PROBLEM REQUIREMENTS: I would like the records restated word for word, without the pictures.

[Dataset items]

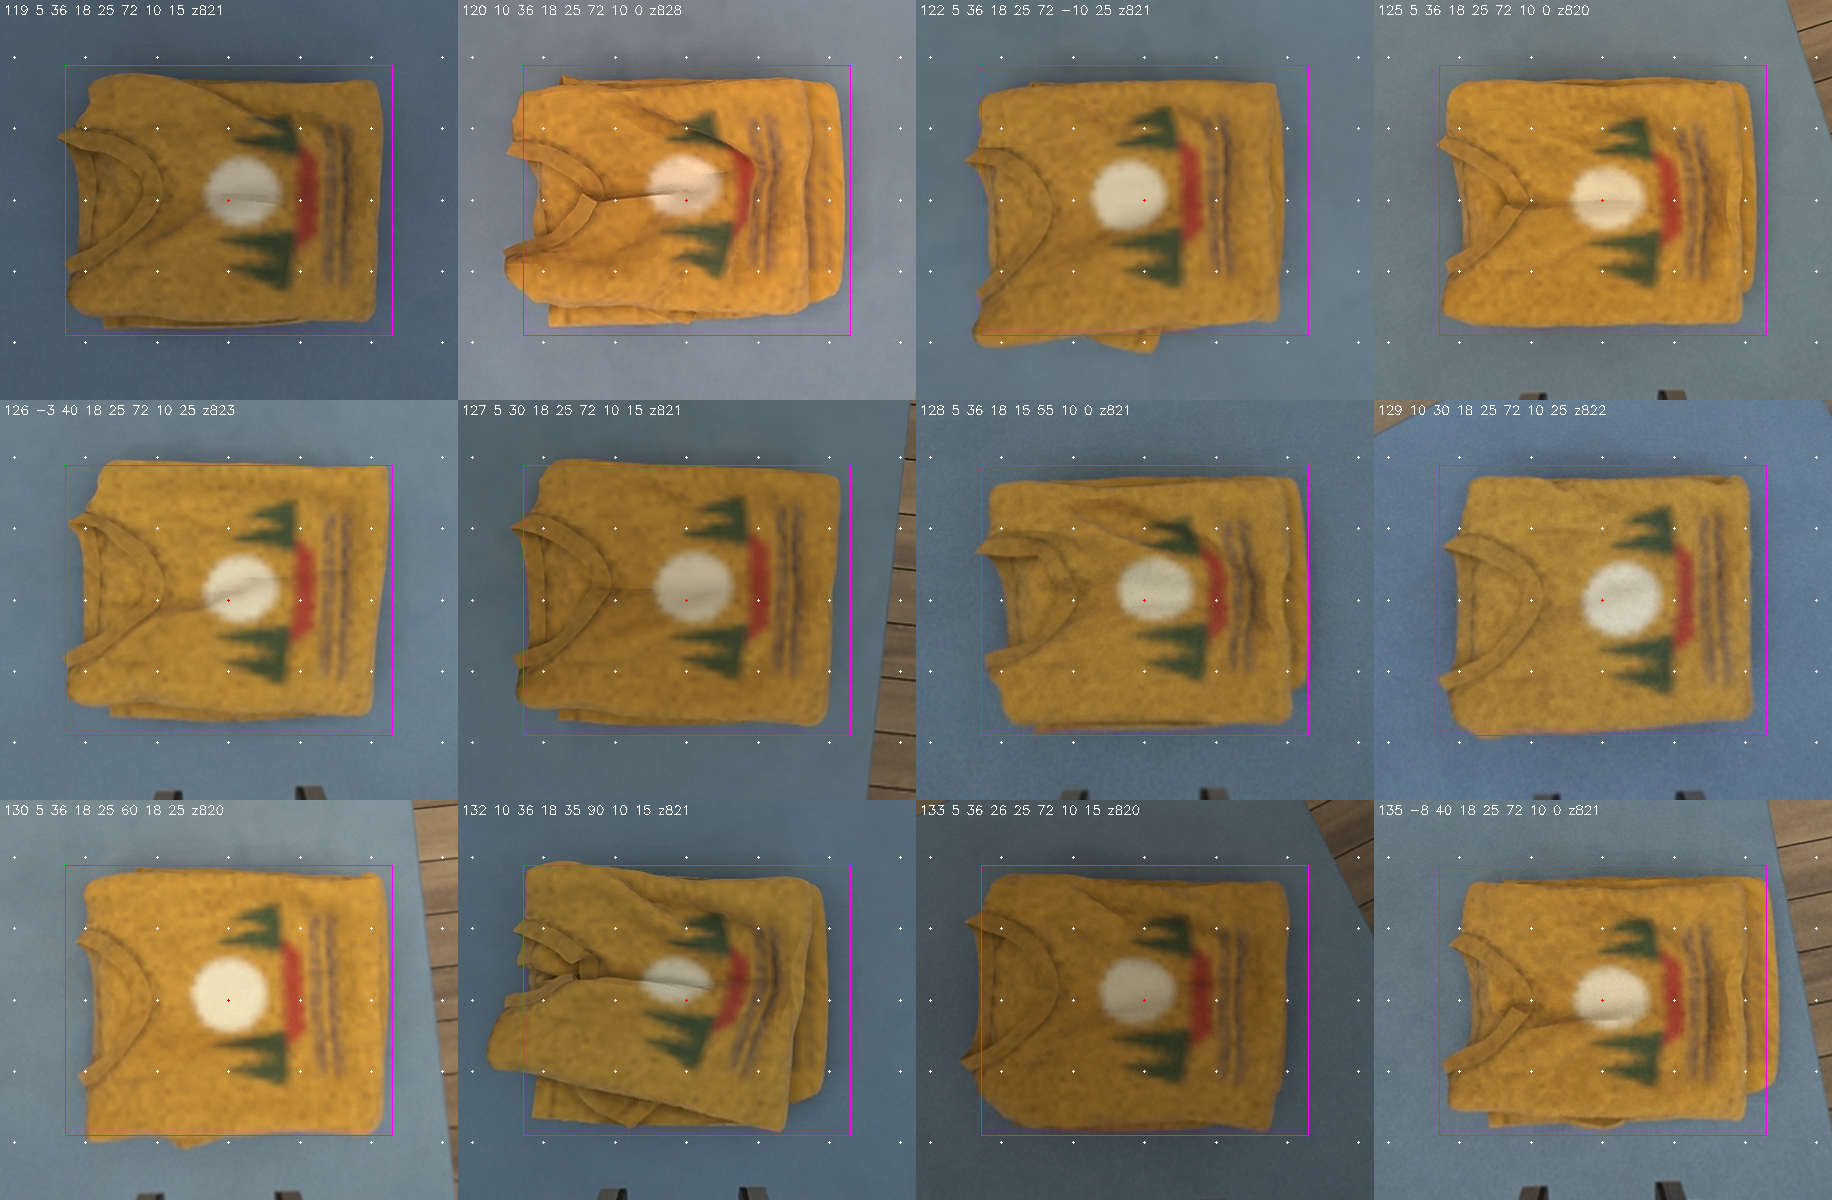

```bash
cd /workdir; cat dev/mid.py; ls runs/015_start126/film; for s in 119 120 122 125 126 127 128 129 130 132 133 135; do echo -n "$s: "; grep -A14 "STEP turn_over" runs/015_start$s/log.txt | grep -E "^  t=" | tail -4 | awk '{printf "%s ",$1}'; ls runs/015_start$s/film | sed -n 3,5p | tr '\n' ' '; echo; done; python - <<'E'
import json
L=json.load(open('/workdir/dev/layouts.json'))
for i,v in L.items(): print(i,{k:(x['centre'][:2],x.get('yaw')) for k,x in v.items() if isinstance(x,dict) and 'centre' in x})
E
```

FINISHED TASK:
```bash
cd /workdir; cat dev/mid.py; ls runs/015_start126/film; for s in 119 120 122 125 126 127 128 129 130 132 133 135; do echo -n "$s: "; grep -A14 "STEP turn_over" runs/015_start$s/log.txt | grep -E "^  t=" | tail -4 | awk '{printf "%s ",$1}'; ls runs/015_start$s/film | sed -n 3,5p | tr '\n' ' '; echo; done; python - <<'E'
import json
L=json.load(open('/workdir/dev/layouts.json'))
for i,v in L.items(): print(i,{k:(x['centre'][:2],x.get('yaw')) for k,x in v.items() if isinstance(x,dict) and 'centre' in x})
E
```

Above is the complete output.